More Sierpiński’s Triangles inside Pascal’s Triangle? 🤯

Discovering yet more hidden in the seemingly dead zones!

image by DALL-E

Introduction

I’ve written a couple of articles on Sierpiński’s Triangle in the last couple of days. I thought that was it but yesterday I wondered what would happen if you had more pixel colours, selected over different modulos? I thought modulo 4 should be interesting as it’s a factor of two, so we should get the original structure but with some pattern within the true regions. Worth a try.

I’m not going to rehash the whole program again; you can copy and paste the complete code from here and see a full explanation of what it’s doing.

Sierpiński modulo 4

I altered the conditional that decides whether a pixel should be black or white to this.

let colour;
switch (modulo) {
    case BigInt(0):
        colour = 'blue';
        break;
    case BigInt(2):
        colour = 'red';
        break;
    default:
        colour = 'white';
        break;
}
point.setAttribute('fill', colour);

The result.

Showing sub-fractals within Sierpiński’s Triangle

Amazing, I think, but it raises the question.
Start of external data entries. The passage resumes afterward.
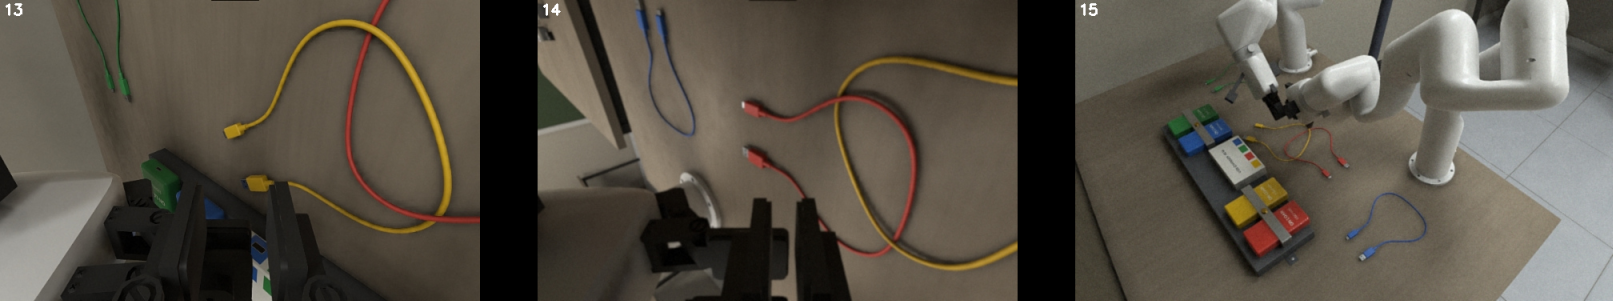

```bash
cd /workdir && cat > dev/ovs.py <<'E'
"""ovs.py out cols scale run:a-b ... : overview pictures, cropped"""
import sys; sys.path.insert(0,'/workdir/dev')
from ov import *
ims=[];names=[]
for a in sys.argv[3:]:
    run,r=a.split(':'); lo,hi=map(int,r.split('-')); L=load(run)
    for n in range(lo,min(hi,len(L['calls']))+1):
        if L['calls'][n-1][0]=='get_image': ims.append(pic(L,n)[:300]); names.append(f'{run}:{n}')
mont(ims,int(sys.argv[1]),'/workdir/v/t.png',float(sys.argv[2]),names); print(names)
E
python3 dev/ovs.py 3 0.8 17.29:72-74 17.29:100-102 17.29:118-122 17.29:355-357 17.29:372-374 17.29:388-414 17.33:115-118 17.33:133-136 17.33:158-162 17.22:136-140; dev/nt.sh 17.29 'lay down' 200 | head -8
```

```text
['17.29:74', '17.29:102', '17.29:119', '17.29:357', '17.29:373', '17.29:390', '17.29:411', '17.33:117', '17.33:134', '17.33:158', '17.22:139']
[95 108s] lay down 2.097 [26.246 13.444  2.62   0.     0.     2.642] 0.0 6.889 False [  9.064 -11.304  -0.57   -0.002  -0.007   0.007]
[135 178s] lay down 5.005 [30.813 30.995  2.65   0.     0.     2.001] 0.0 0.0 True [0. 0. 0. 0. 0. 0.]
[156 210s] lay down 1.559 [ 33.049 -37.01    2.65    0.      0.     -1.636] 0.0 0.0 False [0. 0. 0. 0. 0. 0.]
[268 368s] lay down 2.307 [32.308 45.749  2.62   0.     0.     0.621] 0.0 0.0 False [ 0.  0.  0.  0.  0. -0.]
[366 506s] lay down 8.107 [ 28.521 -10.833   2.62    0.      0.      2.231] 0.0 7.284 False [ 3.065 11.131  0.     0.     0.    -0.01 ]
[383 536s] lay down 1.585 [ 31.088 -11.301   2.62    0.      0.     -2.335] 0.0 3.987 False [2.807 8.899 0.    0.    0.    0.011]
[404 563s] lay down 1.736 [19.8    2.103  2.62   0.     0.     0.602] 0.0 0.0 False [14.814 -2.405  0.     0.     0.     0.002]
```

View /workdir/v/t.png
Can I also populate the remaining dead areas? Not completely.

Working with more colours

I extracted the colour choosing section into a function so that I could rewrite it to produce me an arbitrary number of colours.

function calculateColour(value, maxModulo) {
    let colour = (BigInt(360) / BigInt(maxModulo - 1)) * value;
    return `hsl(${colour}, 100%, 50%)`;
}

Moving up to eight colours now we get more filling.

With sixty-four colours. We can see much more filling, but there are areas that are uniform.

It seems that as we increase the MAX_MODULO these areas get fragmented and reduced in size whilst other areas become so complicated that one can no longer see the underlying fractal.

Further Analysis

I want to be able to hide and show selected modulos so that I can see which ones are affecting which regions. To achieve this, I’m going to add the results of each modulo to a g then create a wee helper function that’ll hide and show those groups which I can call from the browser console.

When I only display the odd numbered modulos I saw something I didn’t expect.

Odd numbered modulos only. Seem to define the outlines of the regions.

It looks to me like the odd numbered modulos tend to outline the left and right of the regions. It’s not exact, and I admit that I haven’t totally convinced myself that that is indeed what’s happening, however I think it’s a really lovely variation of the fractal.